W ostatnich tygodniach wzrasta w kraju napięcie w temacie imigracji. Doszło do kilku zdarzeń z udziałem Polaków, które wymierzone były przeciwko obcokrajowcom. W Zamościu artyści, którzy przyjechali na festiwal folklorystyczny, słyszeli od przechodniów rasistowskie komentarze.
W sieci pojawiło się także wideo z Gorzowa z podpisem „Migranci już w Gorzowie”. Jak się okazało, pokazani na nim obcokrajowcy to członkowie zespołu, który bierze udział w festiwalu tańca.
– To jest niesamowite. Ludzie podli, ludzie mali, być może zakompleksieni, narobią najpierw nagonkę w sieci, szukają gdzieś cudzoziemców.

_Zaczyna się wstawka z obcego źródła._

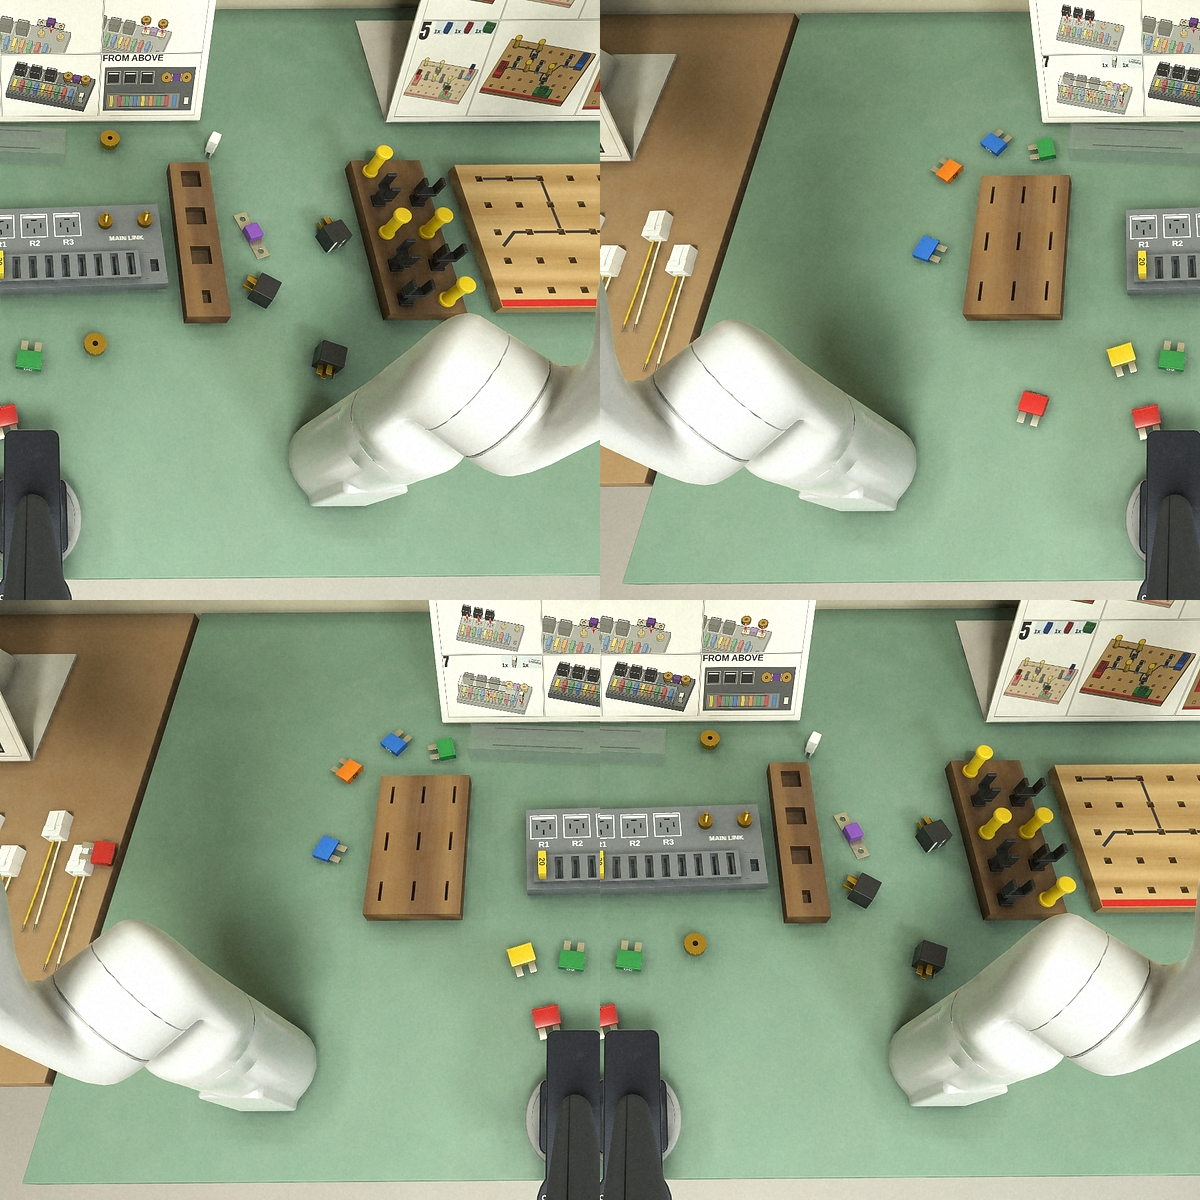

To choćby nie jest polityka antyimigracyjna, a polityka ukierunkowana na to, żeby wytropić cudzoziemców i ścigać – komentował w Polsat News Jacek Dobrzyński, rzecznik prasowy Ministra Koordynatora Służb Specjalnych.
Odnosząc się do zdarzenia z Gorzowa mówił: – Poszli oglądać piękne miasto, zostały nagrane filmy i zaczął się hejt, zaczęła się jazda. „Zobaczcie, po naszych ulicach chodzą migranci”.
– Z kolei w Zamościu rozdzwoniły się telefony w Straży Miejskiej informujące, iż migranci chodzą po ulicach i robią Bóg wie co. Robi się hejt, szczucie, robi się niebezpiecznie – wskazał rzecznik.
Zdarzenia z udziałem obcokrajowców. Rzecznik apeluje do Polaków
Dobrzyński przypomniał także o innym zdarzeniu, tym razem z Częstochowy. – W mieście znanym z tolerancji i miłości bożej, dwaj legalnie przebywający w Polsce obcokrajowcy poszli do kafejki. Podchodzi do nich dwóch mężczyzn, każą opuścić lokal. W pewnym momencie jeden z Polaków wyciąga nóż i dźga mężczyznę w klatkę piersiową. Quo vadis, Polsko? – pytał Dobrzyński.
Według niego „idzie to w fatalnym kierunku”. – Obawiam się, iż może być jeszcze gorzej.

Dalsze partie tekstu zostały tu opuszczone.